Zwei Tendenzen, die innerhalb des Komitees für Einheit und Fortschritt und der Republik Türkei existierten, aber gegeneinander standen, setzen auch heute ihren Kampf fort, das Steuer des Staates zu übernehmen und die Privilegien der Macht zu besitzen. Erdoğan hat – wie durch jüngste Umfragen belegt – den Weg der zur stärksten Partei gewordenen CHP blockiert und durch eine Entscheidung zur „absoluten Nichtigkeit“ quasi einen zivilen politischen Staatsstreich vollzogen. Eigentlich ist dies ein Putsch, der seit 2013 andauert. Diese „absolute Nichtigkeit“ ist keine juristische Entscheidung, sondern eine politische Entscheidung der Erdoğan-Justiz in Panik vor dem Machtverlust.

Wie dieser Putsch der „absoluten Nichtigkeit“, der den Machtkampf innerhalb der CHP vertiefen und die Partei spalten wird, ausgehen wird (er könnte sich auch gegen Erdoğan wenden), wird die Zeit zeigen. Dieser Angriff der Regierung auf die CHP ist ein Angriff auf die Türkei und den Kampf um Demokratie – ohne Wenn und Aber; er kann weder für richtig befunden noch verteidigt werden. Die Gesellschaft sollte diesen Angriff auf sich selbst nicht akzeptieren und die notwendige Reaktion zeigen.

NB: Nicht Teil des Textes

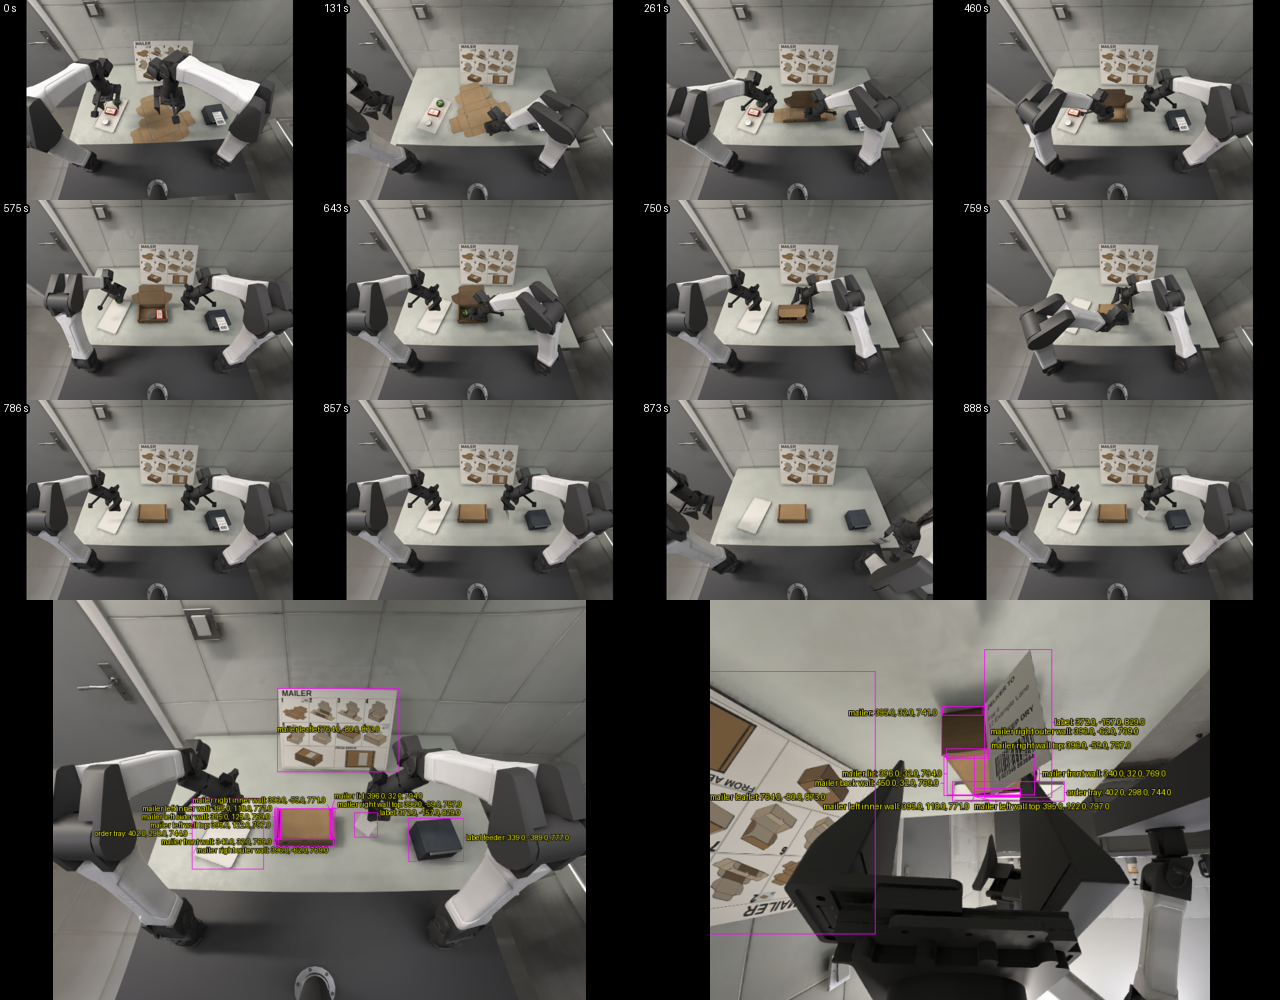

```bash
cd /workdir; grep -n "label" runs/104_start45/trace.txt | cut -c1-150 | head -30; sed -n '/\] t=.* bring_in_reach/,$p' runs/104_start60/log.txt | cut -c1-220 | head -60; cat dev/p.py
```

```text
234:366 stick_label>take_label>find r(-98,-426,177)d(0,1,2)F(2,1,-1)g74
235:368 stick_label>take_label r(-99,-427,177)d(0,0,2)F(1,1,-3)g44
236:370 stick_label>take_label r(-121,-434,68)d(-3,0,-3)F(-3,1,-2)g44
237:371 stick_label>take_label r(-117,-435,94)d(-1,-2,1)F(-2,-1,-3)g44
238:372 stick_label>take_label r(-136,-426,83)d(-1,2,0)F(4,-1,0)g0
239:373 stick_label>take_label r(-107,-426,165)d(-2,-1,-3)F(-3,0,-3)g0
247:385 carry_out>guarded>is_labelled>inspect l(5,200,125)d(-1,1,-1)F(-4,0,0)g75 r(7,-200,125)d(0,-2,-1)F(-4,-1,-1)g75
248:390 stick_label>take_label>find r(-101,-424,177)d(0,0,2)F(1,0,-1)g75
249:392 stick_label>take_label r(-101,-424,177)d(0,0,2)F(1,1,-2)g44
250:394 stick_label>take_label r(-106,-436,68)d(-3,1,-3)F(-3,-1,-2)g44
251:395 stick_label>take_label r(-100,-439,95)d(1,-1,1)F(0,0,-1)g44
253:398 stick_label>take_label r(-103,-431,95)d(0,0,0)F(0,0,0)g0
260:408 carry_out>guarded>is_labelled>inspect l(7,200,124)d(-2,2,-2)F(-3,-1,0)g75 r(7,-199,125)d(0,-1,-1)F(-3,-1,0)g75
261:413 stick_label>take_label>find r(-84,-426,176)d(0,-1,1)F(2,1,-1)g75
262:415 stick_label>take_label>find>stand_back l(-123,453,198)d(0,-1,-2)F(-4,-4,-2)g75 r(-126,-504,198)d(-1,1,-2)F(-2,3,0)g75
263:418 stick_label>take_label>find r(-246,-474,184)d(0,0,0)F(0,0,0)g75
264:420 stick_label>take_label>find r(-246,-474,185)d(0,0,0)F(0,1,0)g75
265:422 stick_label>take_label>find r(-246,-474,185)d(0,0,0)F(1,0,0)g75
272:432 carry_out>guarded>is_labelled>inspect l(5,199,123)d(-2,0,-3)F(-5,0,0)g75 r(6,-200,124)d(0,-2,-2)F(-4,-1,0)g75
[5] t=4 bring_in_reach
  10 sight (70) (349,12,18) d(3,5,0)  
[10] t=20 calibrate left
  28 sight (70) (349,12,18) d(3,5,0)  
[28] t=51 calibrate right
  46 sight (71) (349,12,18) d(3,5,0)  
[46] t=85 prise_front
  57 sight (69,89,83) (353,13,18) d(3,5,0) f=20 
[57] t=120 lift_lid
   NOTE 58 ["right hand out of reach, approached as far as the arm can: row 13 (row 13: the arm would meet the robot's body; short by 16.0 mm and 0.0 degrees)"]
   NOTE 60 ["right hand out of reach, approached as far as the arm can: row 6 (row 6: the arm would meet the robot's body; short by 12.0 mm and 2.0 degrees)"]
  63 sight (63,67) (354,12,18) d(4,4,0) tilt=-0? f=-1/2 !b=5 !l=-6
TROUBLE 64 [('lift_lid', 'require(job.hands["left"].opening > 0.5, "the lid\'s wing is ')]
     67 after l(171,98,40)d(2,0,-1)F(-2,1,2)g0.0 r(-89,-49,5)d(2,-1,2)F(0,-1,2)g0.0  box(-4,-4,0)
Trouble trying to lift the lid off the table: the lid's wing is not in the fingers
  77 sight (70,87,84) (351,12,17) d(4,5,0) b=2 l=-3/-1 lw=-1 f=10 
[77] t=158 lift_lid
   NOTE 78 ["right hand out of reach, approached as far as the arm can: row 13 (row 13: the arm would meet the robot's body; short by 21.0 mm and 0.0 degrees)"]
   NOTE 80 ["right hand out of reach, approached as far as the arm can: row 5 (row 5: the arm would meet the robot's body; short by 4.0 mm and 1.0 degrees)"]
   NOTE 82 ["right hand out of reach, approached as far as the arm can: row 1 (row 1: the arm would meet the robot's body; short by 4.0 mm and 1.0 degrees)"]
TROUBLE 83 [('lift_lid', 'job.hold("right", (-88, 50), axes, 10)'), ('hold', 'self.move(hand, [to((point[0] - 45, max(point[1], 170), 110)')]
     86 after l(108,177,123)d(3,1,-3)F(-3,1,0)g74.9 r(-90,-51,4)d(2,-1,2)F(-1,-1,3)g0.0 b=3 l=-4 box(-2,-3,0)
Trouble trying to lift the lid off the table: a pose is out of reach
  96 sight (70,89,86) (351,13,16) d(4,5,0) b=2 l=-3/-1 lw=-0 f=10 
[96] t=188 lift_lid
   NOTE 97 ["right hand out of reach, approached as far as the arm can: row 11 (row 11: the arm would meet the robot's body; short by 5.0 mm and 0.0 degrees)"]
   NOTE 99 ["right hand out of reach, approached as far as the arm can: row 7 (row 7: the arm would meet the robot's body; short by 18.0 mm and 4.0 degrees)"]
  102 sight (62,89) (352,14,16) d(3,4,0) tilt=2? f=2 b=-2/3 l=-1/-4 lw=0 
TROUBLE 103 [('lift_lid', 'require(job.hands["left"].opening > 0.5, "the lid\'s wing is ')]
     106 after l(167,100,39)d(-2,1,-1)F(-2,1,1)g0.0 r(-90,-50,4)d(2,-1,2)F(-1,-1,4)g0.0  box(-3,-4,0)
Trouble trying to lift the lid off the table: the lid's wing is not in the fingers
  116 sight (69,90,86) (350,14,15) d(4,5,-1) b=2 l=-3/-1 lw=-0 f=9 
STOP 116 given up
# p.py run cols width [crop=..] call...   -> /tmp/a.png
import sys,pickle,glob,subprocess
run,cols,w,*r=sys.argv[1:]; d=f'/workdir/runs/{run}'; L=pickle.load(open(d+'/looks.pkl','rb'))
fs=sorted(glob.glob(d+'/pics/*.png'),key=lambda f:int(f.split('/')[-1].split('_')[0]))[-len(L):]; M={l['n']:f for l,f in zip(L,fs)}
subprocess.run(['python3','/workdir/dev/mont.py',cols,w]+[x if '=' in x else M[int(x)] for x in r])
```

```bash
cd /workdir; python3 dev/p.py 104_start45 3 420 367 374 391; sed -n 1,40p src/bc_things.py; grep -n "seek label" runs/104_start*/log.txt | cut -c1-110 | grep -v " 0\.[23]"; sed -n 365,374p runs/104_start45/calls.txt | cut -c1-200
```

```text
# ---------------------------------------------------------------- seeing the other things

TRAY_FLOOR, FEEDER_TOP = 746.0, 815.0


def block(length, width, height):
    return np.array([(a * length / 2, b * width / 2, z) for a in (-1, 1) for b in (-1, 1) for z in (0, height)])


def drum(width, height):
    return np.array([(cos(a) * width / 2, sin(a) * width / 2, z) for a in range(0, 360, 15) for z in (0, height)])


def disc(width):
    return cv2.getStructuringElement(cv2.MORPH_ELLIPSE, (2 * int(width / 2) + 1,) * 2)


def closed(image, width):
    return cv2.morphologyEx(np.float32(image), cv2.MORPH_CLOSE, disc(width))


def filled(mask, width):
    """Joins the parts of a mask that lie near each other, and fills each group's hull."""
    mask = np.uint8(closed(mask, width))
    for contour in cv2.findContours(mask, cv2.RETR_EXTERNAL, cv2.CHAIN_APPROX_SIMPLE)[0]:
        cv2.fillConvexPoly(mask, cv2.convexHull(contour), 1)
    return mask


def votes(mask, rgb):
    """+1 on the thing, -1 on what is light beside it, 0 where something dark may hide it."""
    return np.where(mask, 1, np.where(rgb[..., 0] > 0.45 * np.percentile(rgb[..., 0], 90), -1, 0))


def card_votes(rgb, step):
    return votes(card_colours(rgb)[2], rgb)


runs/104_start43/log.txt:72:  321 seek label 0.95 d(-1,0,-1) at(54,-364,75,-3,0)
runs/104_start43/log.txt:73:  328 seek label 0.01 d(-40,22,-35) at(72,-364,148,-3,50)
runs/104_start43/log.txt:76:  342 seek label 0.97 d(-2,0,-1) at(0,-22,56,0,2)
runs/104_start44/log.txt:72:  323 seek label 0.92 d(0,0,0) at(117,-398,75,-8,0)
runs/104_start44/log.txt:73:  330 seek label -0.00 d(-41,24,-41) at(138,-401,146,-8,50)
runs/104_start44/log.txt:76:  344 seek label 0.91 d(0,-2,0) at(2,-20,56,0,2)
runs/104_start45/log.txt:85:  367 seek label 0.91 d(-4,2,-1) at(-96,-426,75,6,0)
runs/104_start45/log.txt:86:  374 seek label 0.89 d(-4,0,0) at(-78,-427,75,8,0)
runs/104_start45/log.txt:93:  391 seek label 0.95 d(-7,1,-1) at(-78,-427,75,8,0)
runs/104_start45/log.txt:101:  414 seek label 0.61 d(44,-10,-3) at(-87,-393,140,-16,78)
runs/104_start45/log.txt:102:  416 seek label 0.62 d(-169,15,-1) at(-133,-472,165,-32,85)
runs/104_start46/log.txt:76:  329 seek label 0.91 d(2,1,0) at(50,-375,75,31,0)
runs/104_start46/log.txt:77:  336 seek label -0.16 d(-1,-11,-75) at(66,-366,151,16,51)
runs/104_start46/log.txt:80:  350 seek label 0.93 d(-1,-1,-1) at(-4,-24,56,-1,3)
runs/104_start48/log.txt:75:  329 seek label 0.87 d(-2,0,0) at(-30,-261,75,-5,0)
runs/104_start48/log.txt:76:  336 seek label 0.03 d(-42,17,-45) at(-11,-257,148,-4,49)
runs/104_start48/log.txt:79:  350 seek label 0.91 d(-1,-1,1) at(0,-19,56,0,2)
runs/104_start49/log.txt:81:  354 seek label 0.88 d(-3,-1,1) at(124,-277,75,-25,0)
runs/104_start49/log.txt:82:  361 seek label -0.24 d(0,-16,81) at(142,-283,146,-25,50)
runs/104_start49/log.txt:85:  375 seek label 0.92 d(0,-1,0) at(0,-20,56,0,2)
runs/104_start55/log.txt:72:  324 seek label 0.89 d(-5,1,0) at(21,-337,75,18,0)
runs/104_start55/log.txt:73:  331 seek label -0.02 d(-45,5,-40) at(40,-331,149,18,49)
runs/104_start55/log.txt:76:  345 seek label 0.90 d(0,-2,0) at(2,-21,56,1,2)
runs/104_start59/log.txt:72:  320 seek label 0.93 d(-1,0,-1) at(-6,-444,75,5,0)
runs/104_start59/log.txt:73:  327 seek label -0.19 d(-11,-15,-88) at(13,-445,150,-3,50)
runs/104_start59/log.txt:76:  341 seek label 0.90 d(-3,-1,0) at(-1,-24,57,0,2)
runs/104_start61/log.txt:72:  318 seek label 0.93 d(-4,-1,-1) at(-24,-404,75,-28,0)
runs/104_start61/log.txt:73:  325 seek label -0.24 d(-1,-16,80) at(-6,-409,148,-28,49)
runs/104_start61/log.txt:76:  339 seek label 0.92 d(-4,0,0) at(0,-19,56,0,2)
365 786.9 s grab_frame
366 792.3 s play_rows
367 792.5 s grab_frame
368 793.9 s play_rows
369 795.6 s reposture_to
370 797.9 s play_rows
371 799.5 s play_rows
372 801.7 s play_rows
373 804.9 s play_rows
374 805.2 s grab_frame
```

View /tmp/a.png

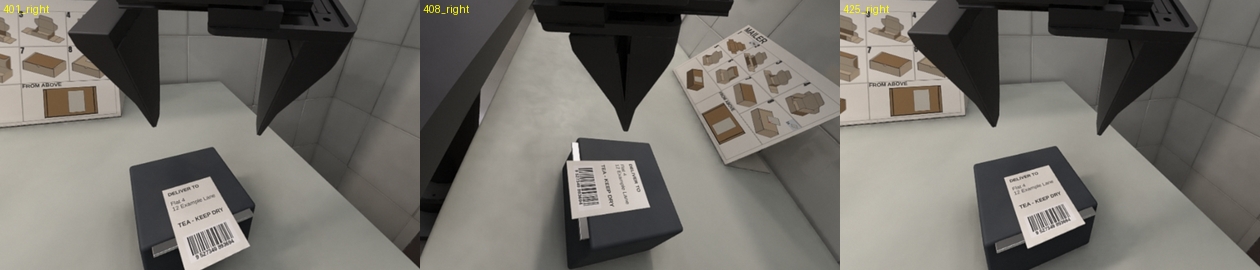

Dieser Angriff, der heute gegen die CHP erfolgt, wurde gestern gegen die HDP und die DEM-Partei (die Kurden) geführt. Hätte man damals gemeinsam gegen diese Angriffe der Macht auf das kurdische Lager gekämpft, wäre heute vielleicht nicht die CHP an der Reihe. Heute liegt der Angriff auf die CHP den Kurden vielleicht mehr am Herzen als jedem anderen. Denn die Kurden sind ein Volk, das mehr als jeder andere seinen Anteil an solchen Putschen und Angriffen abbekommen hat. Sie haben 17.000 Morde durch unbekannte Täter (faili meçhul), Völkermord und Verleugnungsprozesse durchlebt und unter schweren Opfern einen Kampf ums Überleben und Dasein geführt – und führen ihn weiter.

Die DEM hat klar und deutlich erklärt, dass sie gegen diese Angriffe auf die CHP ist. Niemand kann jedoch erwarten, dass die DEM morgen gemeinsam mit den kurdenfeindlichen, kemalistischen (ulusalcı) und rassistischen Nationalisten, die die CHP von allen Seiten umzingelt haben, auf die Straße geht. Man kann nicht erwarten, dass diese rassistisch-nationalistischen Kreise, die nicht einmal Bahçeli tolerieren, gemeinsam mit den Kurden auf die Straße gehen.

Die tiefgreifend nationalstaatliche (ulusalcı) und nationalistische Rhetorik sowie das Klima auf den CHP-Kundgebungen sind leider nicht kompatibel oder versöhnlich mit dem „dritten Lager“ der Türkei (den Kurden). Dennoch würden die Kurden morgen, wenn die Wahlurnen aufgestellt werden, als „kleineres Übel“ (ehveni şer) gegen die Regierung für die CHP stimmen. Dies ist durch die Erfahrungen vergangener Wahlen belegt. Dass linke Gruppen in der Türkei auf CHP-Kundgebungen im Einklang mit der CHP und der Republik stehen, dürfte eine Notwendigkeit ihrer eigenen nationalstaatlichen Ideologie sein.

Fußnote:
Dass die Gegnerschaft zu Kılıçdaroğlu innerhalb der CHP zu einem großen Teil über seine Identitäten als Person aus Dersim, als Kurde und als Alevit geführt wird – auch wenn er selbst diese Identitäten nicht immer offen thematisierte –, zeigt leider den aktuellen Zustand der CHP auf eine andere Weise auf.